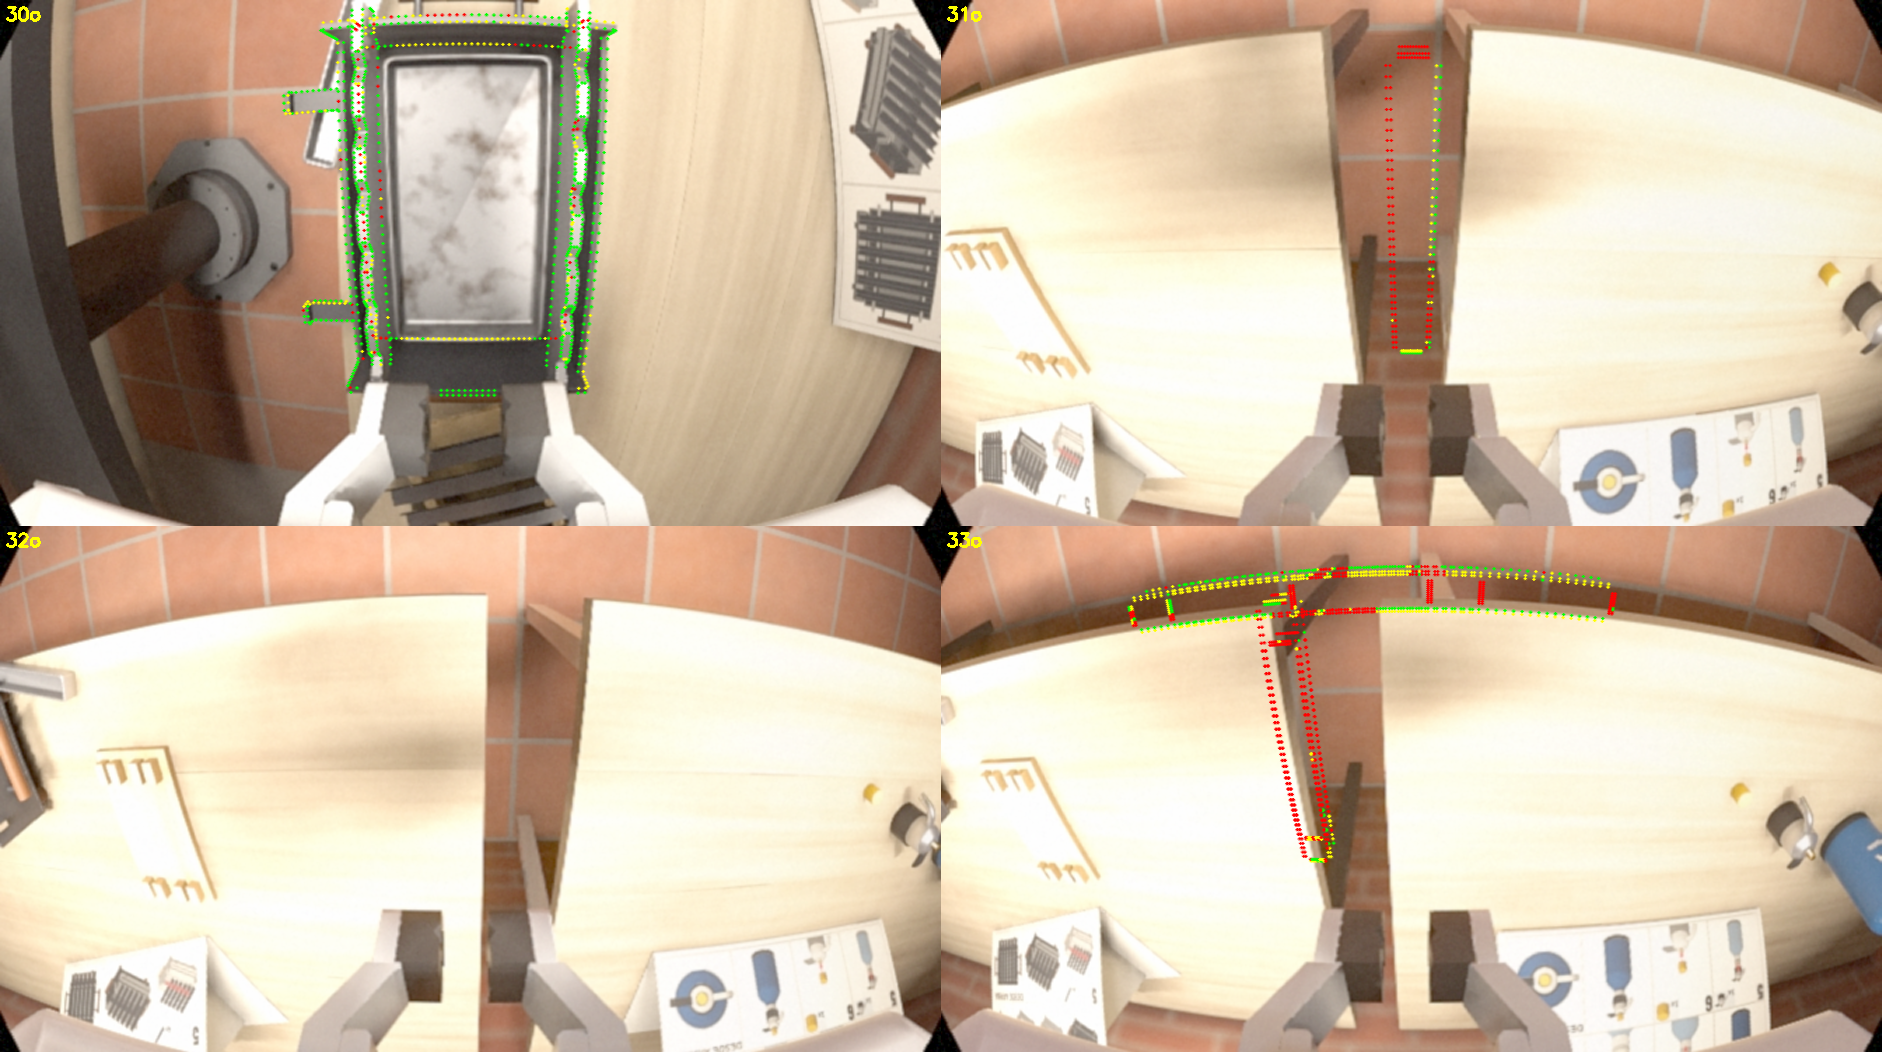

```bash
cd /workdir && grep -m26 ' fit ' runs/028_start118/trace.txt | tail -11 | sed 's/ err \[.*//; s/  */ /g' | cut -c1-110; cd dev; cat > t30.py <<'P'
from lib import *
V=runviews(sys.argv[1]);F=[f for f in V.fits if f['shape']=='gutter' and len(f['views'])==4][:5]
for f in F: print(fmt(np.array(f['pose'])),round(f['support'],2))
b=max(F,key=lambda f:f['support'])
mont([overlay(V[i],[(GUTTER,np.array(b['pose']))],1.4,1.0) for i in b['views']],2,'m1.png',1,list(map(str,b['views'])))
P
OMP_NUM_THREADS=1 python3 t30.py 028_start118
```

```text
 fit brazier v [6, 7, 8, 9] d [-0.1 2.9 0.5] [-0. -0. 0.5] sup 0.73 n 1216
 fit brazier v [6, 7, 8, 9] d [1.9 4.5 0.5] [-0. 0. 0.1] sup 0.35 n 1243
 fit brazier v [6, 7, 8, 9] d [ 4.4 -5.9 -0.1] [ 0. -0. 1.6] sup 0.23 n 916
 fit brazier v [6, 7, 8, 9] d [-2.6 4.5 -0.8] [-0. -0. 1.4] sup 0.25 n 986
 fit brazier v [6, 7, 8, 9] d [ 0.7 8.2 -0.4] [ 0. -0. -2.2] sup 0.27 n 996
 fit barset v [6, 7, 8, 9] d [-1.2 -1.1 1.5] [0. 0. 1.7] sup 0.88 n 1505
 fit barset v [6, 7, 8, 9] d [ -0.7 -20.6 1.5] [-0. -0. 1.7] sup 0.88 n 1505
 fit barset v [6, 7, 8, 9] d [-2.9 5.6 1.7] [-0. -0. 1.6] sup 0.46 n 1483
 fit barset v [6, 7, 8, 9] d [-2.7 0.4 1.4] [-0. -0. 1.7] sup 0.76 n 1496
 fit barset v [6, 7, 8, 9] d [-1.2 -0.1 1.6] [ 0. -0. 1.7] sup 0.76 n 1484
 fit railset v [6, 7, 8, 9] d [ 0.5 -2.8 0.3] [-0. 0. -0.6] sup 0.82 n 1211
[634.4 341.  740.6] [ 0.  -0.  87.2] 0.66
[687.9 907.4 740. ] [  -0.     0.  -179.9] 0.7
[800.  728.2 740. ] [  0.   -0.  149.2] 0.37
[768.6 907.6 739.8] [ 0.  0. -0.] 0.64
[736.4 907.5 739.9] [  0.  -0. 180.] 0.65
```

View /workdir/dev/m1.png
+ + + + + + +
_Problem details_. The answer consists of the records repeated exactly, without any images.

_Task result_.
```bash
cd /workdir && grep -m26 ' fit ' runs/028_start118/trace.txt | tail -11 | sed 's/ err \[.*//; s/  */ /g' | cut -c1-110; cd dev; cat > t30.py <<'P'
from lib import *
V=runviews(sys.argv[1]);F=[f for f in V.fits if f['shape']=='gutter' and len(f['views'])==4][:5]
for f in F: print(fmt(np.array(f['pose'])),round(f['support'],2))
b=max(F,key=lambda f:f['support'])
mont([overlay(V[i],[(GUTTER,np.array(b['pose']))],1.4,1.0) for i in b['views']],2,'m1.png',1,list(map(str,b['views'])))
P
OMP_NUM_THREADS=1 python3 t30.py 028_start118
```

```text
 fit brazier v [6, 7, 8, 9] d [-0.1 2.9 0.5] [-0. -0. 0.5] sup 0.73 n 1216
 fit brazier v [6, 7, 8, 9] d [1.9 4.5 0.5] [-0. 0. 0.1] sup 0.35 n 1243
 fit brazier v [6, 7, 8, 9] d [ 4.4 -5.9 -0.1] [ 0. -0. 1.6] sup 0.23 n 916
 fit brazier v [6, 7, 8, 9] d [-2.6 4.5 -0.8] [-0. -0. 1.4] sup 0.25 n 986
 fit brazier v [6, 7, 8, 9] d [ 0.7 8.2 -0.4] [ 0. -0. -2.2] sup 0.27 n 996
 fit barset v [6, 7, 8, 9] d [-1.2 -1.1 1.5] [0. 0. 1.7] sup 0.88 n 1505
 fit barset v [6, 7, 8, 9] d [ -0.7 -20.6 1.5] [-0. -0. 1.7] sup 0.88 n 1505
 fit barset v [6, 7, 8, 9] d [-2.9 5.6 1.7] [-0. -0. 1.6] sup 0.46 n 1483
 fit barset v [6, 7, 8, 9] d [-2.7 0.4 1.4] [-0. -0. 1.7] sup 0.76 n 1496
 fit barset v [6, 7, 8, 9] d [-1.2 -0.1 1.6] [ 0. -0. 1.7] sup 0.76 n 1484
 fit railset v [6, 7, 8, 9] d [ 0.5 -2.8 0.3] [-0. 0. -0.6] sup 0.82 n 1211
[634.4 341.  740.6] [ 0.  -0.  87.2] 0.66
[687.9 907.4 740. ] [  -0.     0.  -179.9] 0.7
[800.  728.2 740. ] [  0.   -0.  149.2] 0.37
[768.6 907.6 739.8] [ 0.  0. -0.] 0.64
[736.4 907.5 739.9] [  0.  -0. 180.] 0.65
```

View /workdir/dev/m1.png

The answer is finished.